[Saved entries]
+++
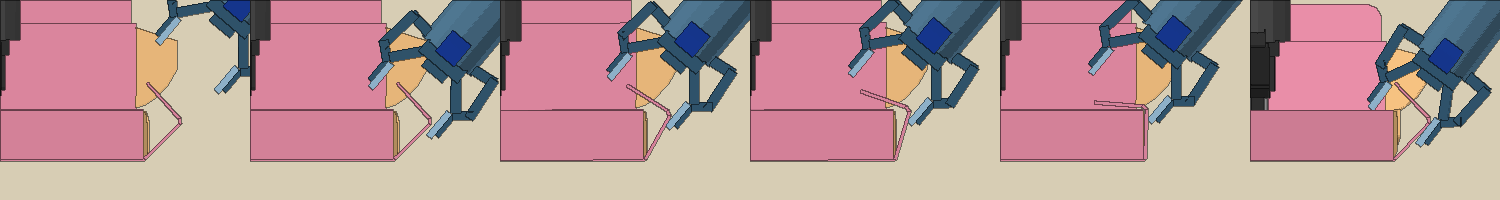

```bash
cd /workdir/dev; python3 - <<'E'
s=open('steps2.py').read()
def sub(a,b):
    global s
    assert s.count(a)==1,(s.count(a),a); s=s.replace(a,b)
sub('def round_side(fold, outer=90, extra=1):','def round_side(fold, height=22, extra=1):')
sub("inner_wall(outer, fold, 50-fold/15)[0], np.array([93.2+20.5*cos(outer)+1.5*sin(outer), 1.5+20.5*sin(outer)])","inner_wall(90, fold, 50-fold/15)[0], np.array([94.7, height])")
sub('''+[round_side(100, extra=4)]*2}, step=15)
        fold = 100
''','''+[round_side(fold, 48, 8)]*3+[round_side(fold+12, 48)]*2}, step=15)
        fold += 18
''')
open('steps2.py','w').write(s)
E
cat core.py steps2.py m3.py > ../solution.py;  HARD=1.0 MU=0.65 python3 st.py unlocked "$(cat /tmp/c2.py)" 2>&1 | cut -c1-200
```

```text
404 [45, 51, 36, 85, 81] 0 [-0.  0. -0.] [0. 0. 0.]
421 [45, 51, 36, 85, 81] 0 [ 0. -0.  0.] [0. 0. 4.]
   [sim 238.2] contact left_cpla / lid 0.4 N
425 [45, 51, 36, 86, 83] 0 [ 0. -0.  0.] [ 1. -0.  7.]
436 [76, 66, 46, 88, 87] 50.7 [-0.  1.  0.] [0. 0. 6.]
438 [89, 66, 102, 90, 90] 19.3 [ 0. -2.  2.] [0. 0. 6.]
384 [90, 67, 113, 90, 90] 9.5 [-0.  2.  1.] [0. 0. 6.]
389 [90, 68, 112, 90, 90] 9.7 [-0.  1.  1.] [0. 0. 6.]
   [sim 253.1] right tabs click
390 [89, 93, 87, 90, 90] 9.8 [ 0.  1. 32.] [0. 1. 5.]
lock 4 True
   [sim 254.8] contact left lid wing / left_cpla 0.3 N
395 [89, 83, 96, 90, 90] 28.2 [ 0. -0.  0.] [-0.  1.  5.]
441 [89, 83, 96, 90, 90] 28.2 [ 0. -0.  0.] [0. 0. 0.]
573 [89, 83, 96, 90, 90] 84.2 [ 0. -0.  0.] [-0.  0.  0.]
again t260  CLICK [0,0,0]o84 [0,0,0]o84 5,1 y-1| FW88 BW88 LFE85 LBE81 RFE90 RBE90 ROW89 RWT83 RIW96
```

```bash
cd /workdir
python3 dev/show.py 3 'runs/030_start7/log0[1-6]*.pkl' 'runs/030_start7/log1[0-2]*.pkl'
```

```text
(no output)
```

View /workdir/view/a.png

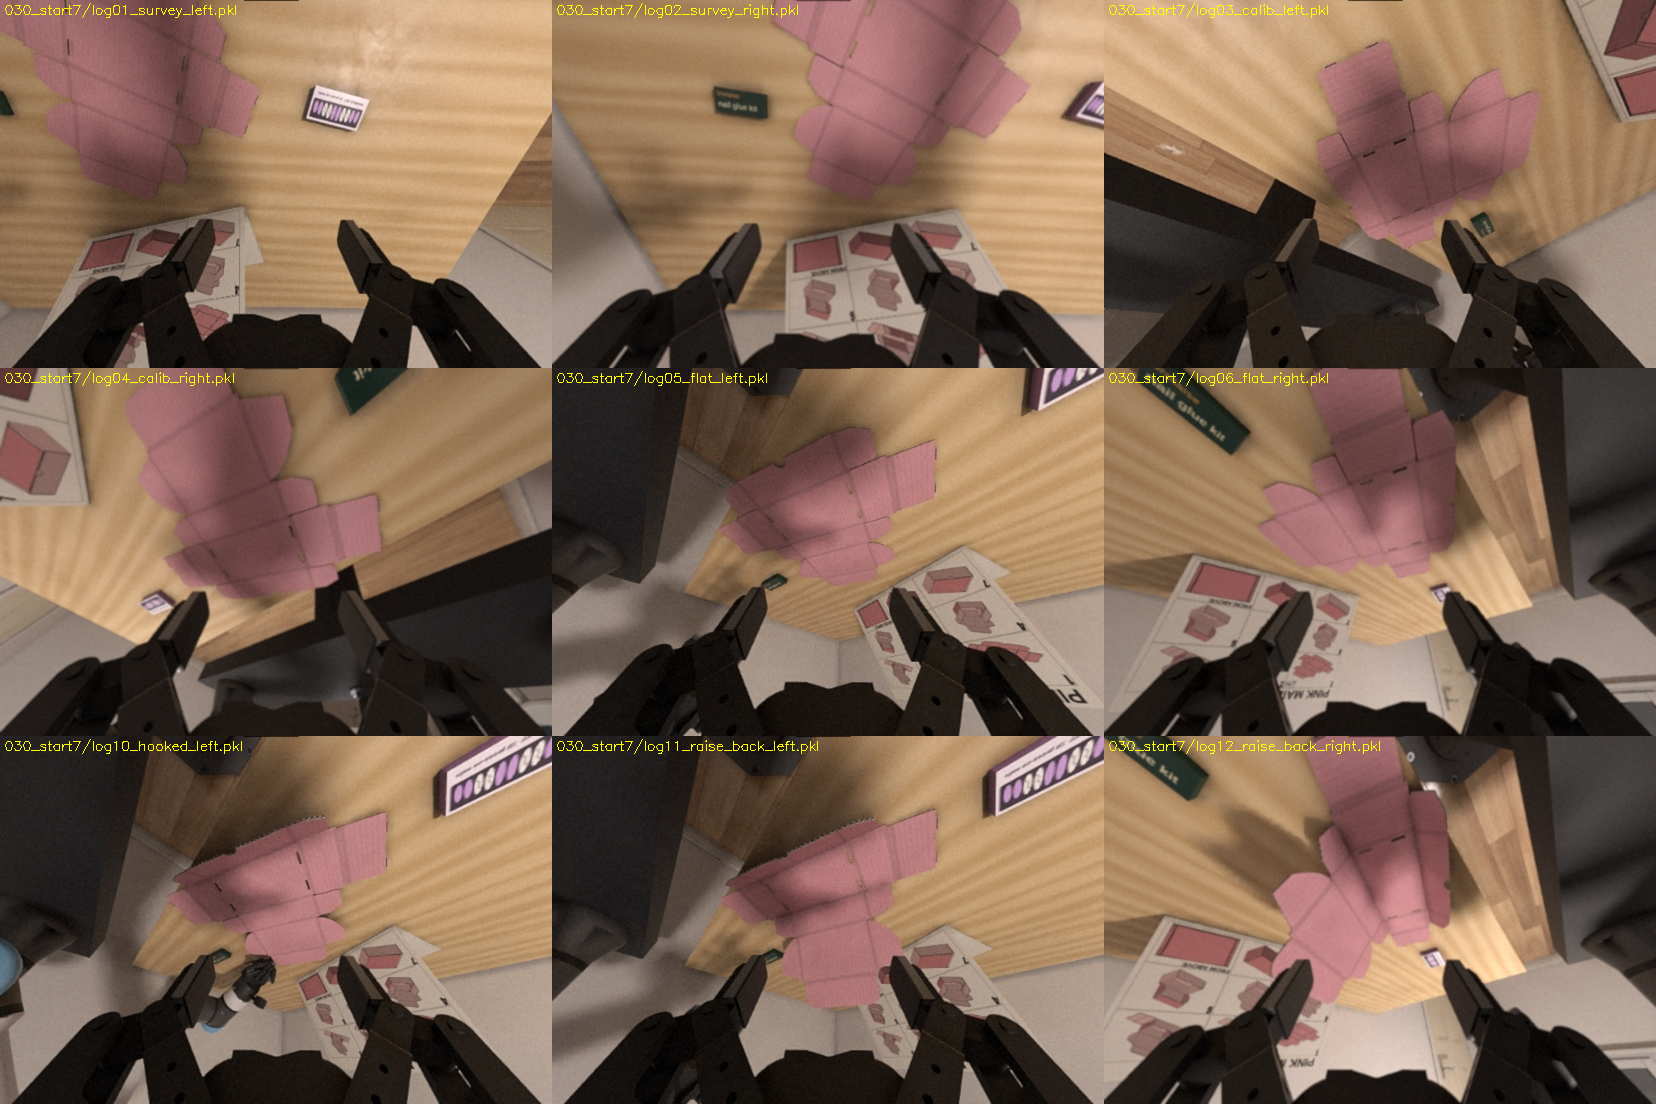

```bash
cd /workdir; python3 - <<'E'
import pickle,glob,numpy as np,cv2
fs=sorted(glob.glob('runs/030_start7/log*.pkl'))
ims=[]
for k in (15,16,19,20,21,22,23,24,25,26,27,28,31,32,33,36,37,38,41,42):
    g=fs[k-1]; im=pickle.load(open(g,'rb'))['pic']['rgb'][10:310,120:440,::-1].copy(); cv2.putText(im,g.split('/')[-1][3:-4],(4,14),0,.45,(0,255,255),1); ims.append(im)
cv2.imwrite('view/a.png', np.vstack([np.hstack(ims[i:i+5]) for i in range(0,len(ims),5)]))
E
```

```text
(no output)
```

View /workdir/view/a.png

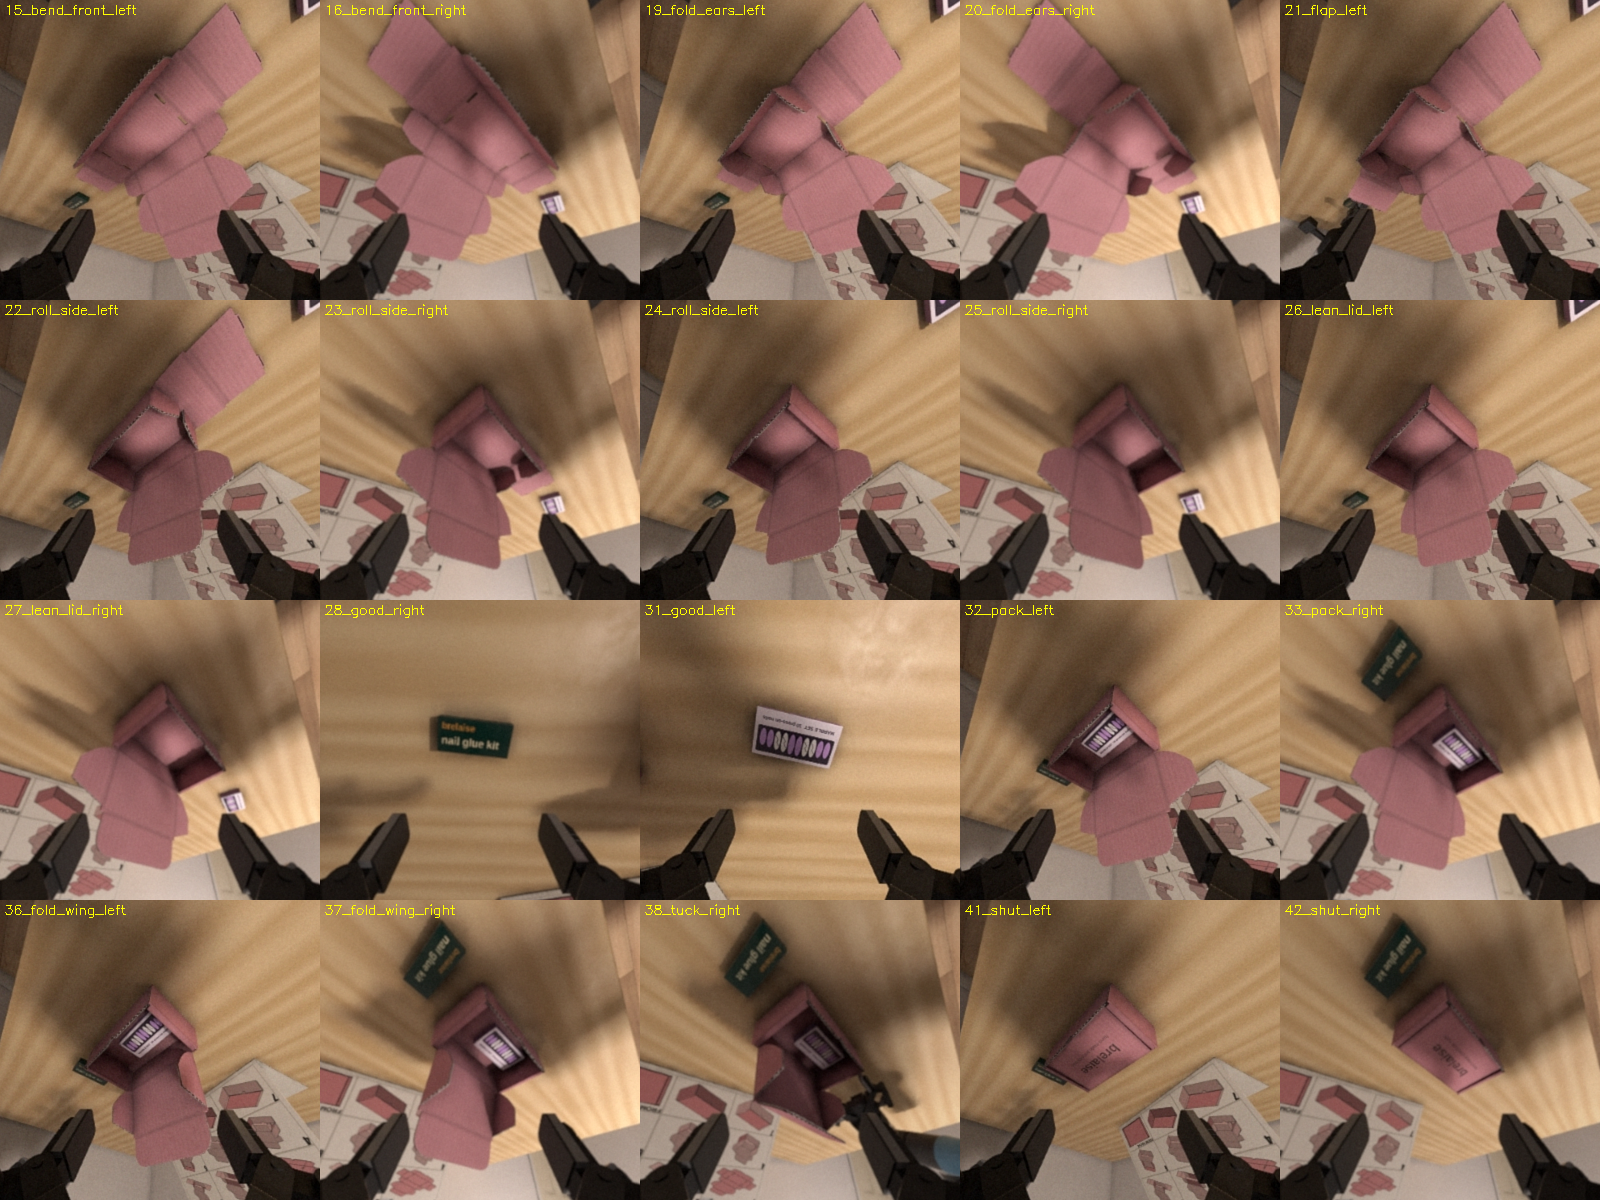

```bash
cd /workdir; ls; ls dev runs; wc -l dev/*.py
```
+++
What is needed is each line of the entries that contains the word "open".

s=open('steps2.py').read()
open('steps2.py','w').write(s)
    g=fs[k-1]; im=pickle.load(open(g,'rb'))['pic']['rgb'][10:310,120:440,::-1].copy(); cv2.putText(im,g.split('/')[-1][3:-4],(4,14),0,.45,(0,255,255),1); ims.append(im)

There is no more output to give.